> Forgings have the added advantage of variable grain direction which generally can be tailored to the stress patterns of a specific design.
This is a super underappreciated fact! It's often repeated that forging is just stronger, but just squishing steel does NOT make it stronger. Forging a part is so much more than just smashing it into a shape.
Steel cable is made of pretty ordinary steel which is stretched 100s of times its original length. That process alone makes it 2-4x stronger in that direction. You stretch steel and it gets stronger in that direction.
Do you see how complicated that optimization process becomes? The process steps are not just trying to take it to the final shape. Your piston rod needs to be strong lengthwise, so you actually want to start with a short fat ingot and stretch it out instead of one that is near-final size.
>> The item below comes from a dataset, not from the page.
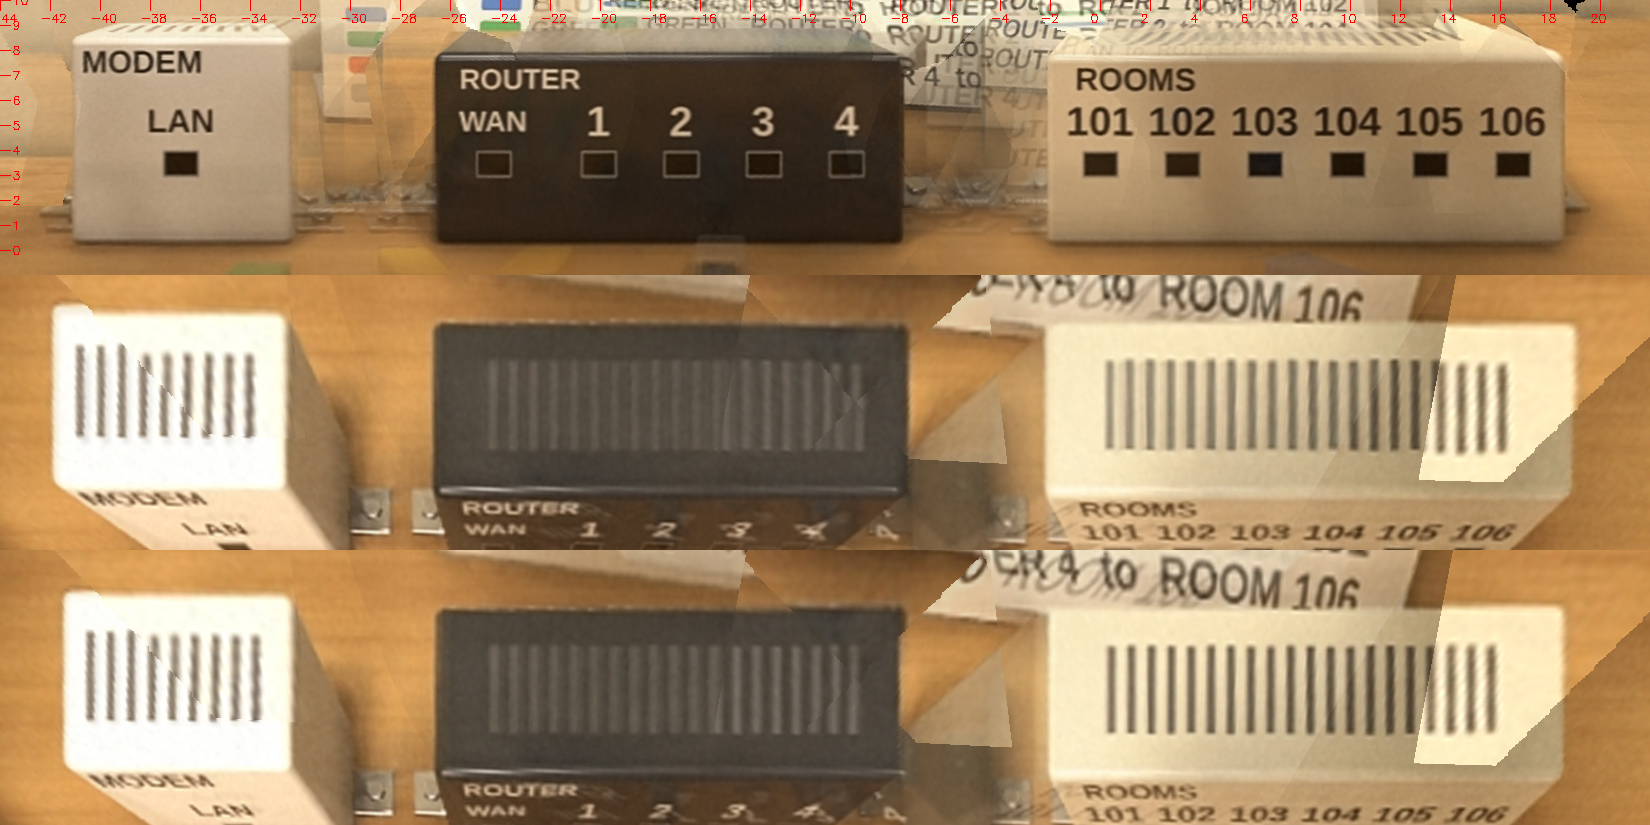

Think of making an I-beam. You could hammer out the middle, making it thinner. That would give you a bit of strength there but very little on the edges. If you instead pull the edges out, you create a long continuous stretch that will be very strong against bending. Where, how, and in what order you stretch makes all the difference. You may want to leave extra material and cut it off later, so that your grains are all oriented together instead of tapering to a point.
For any moderately complex part, this process is as complicated as modern engineering problems. With poor steel you genuinely need to understand how to foster and bring out those continuous lines or your corkscrew will unwind like playdough. Blacksmiths had a legitimately intellectual job back in the day!
This effect also applies to polymers! Perhaps even more so. Take a polyethylene bag (LDPE) and stretch the material in one direction. You might notice the material becomes thinner but also stronger. This is due to the polymer chains becoming aligned. Eventually you get "drawn fibers" where the molecular strands are aligned with the fibers for optimum tensile strength.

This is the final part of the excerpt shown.